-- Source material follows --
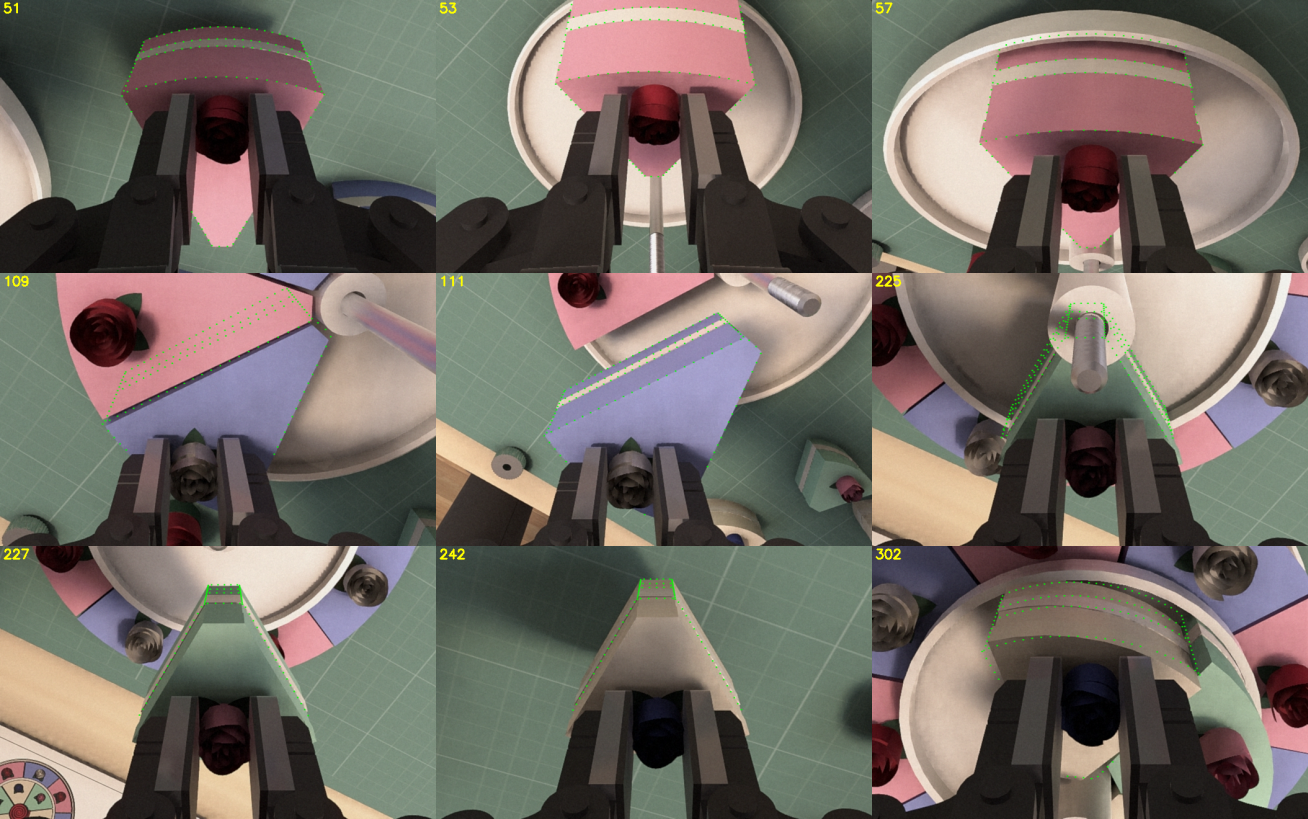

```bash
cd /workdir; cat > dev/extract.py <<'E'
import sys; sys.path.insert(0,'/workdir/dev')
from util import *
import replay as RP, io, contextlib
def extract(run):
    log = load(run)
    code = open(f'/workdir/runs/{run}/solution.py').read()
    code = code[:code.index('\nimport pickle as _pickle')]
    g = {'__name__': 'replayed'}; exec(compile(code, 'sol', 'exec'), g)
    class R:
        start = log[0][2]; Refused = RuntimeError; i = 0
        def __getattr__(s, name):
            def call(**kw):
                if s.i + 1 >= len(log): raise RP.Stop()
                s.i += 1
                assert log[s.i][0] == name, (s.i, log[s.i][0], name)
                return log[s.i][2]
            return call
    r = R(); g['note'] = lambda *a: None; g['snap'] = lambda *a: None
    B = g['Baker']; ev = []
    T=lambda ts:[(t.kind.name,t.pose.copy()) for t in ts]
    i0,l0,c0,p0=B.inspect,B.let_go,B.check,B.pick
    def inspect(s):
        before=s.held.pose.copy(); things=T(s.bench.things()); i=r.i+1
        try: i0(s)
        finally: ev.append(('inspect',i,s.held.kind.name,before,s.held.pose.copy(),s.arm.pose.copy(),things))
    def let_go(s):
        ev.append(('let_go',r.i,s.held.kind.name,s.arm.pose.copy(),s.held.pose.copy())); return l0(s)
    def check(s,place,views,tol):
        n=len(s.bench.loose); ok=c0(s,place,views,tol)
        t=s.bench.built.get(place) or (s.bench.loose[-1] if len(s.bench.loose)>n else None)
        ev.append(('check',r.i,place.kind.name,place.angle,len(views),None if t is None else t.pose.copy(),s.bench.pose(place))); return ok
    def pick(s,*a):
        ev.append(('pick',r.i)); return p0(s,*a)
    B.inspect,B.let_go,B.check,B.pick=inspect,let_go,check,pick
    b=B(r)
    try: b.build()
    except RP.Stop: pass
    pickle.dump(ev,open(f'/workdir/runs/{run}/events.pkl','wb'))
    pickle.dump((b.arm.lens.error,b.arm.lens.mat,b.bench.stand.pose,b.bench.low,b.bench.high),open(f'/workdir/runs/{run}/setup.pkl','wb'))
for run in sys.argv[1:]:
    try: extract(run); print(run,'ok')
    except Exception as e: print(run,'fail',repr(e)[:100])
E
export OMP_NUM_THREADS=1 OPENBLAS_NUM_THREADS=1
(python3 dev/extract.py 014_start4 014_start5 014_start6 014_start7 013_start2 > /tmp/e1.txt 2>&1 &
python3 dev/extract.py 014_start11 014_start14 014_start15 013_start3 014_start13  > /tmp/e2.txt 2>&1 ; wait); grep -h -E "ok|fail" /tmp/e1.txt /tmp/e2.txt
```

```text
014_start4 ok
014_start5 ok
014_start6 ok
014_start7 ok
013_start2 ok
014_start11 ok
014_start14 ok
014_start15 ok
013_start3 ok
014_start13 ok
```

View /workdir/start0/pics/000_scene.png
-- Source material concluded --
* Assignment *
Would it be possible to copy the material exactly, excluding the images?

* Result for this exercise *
```bash
cd /workdir; cat > dev/extract.py <<'E'
import sys; sys.path.insert(0,'/workdir/dev')
from util import *
import replay as RP, io, contextlib
def extract(run):
    log = load(run)
    code = open(f'/workdir/runs/{run}/solution.py').read()
    code = code[:code.index('\nimport pickle as _pickle')]
    g = {'__name__': 'replayed'}; exec(compile(code, 'sol', 'exec'), g)
    class R:
        start = log[0][2]; Refused = RuntimeError; i = 0
        def __getattr__(s, name):
            def call(**kw):
                if s.i + 1 >= len(log): raise RP.Stop()
                s.i += 1
                assert log[s.i][0] == name, (s.i, log[s.i][0], name)
                return log[s.i][2]
            return call
    r = R(); g['note'] = lambda *a: None; g['snap'] = lambda *a: None
    B = g['Baker']; ev = []
    T=lambda ts:[(t.kind.name,t.pose.copy()) for t in ts]
    i0,l0,c0,p0=B.inspect,B.let_go,B.check,B.pick
    def inspect(s):
        before=s.held.pose.copy(); things=T(s.bench.things()); i=r.i+1
        try: i0(s)
        finally: ev.append(('inspect',i,s.held.kind.name,before,s.held.pose.copy(),s.arm.pose.copy(),things))
    def let_go(s):
        ev.append(('let_go',r.i,s.held.kind.name,s.arm.pose.copy(),s.held.pose.copy())); return l0(s)
    def check(s,place,views,tol):
        n=len(s.bench.loose); ok=c0(s,place,views,tol)
        t=s.bench.built.get(place) or (s.bench.loose[-1] if len(s.bench.loose)>n else None)
        ev.append(('check',r.i,place.kind.name,place.angle,len(views),None if t is None else t.pose.copy(),s.bench.pose(place))); return ok
    def pick(s,*a):
        ev.append(('pick',r.i)); return p0(s,*a)
    B.inspect,B.let_go,B.check,B.pick=inspect,let_go,check,pick
    b=B(r)
    try: b.build()
    except RP.Stop: pass
    pickle.dump(ev,open(f'/workdir/runs/{run}/events.pkl','wb'))
    pickle.dump((b.arm.lens.error,b.arm.lens.mat,b.bench.stand.pose,b.bench.low,b.bench.high),open(f'/workdir/runs/{run}/setup.pkl','wb'))
for run in sys.argv[1:]:
    try: extract(run); print(run,'ok')
    except Exception as e: print(run,'fail',repr(e)[:100])
E
export OMP_NUM_THREADS=1 OPENBLAS_NUM_THREADS=1
(python3 dev/extract.py 014_start4 014_start5 014_start6 014_start7 013_start2 > /tmp/e1.txt 2>&1 &
python3 dev/extract.py 014_start11 014_start14 014_start15 013_start3 014_start13  > /tmp/e2.txt 2>&1 ; wait); grep -h -E "ok|fail" /tmp/e1.txt /tmp/e2.txt
```

```text
014_start4 ok
014_start5 ok
014_start6 ok
014_start7 ok
013_start2 ok
014_start11 ok
014_start14 ok
014_start15 ok
013_start3 ok
014_start13 ok
```

View /workdir/start0/pics/000_scene.png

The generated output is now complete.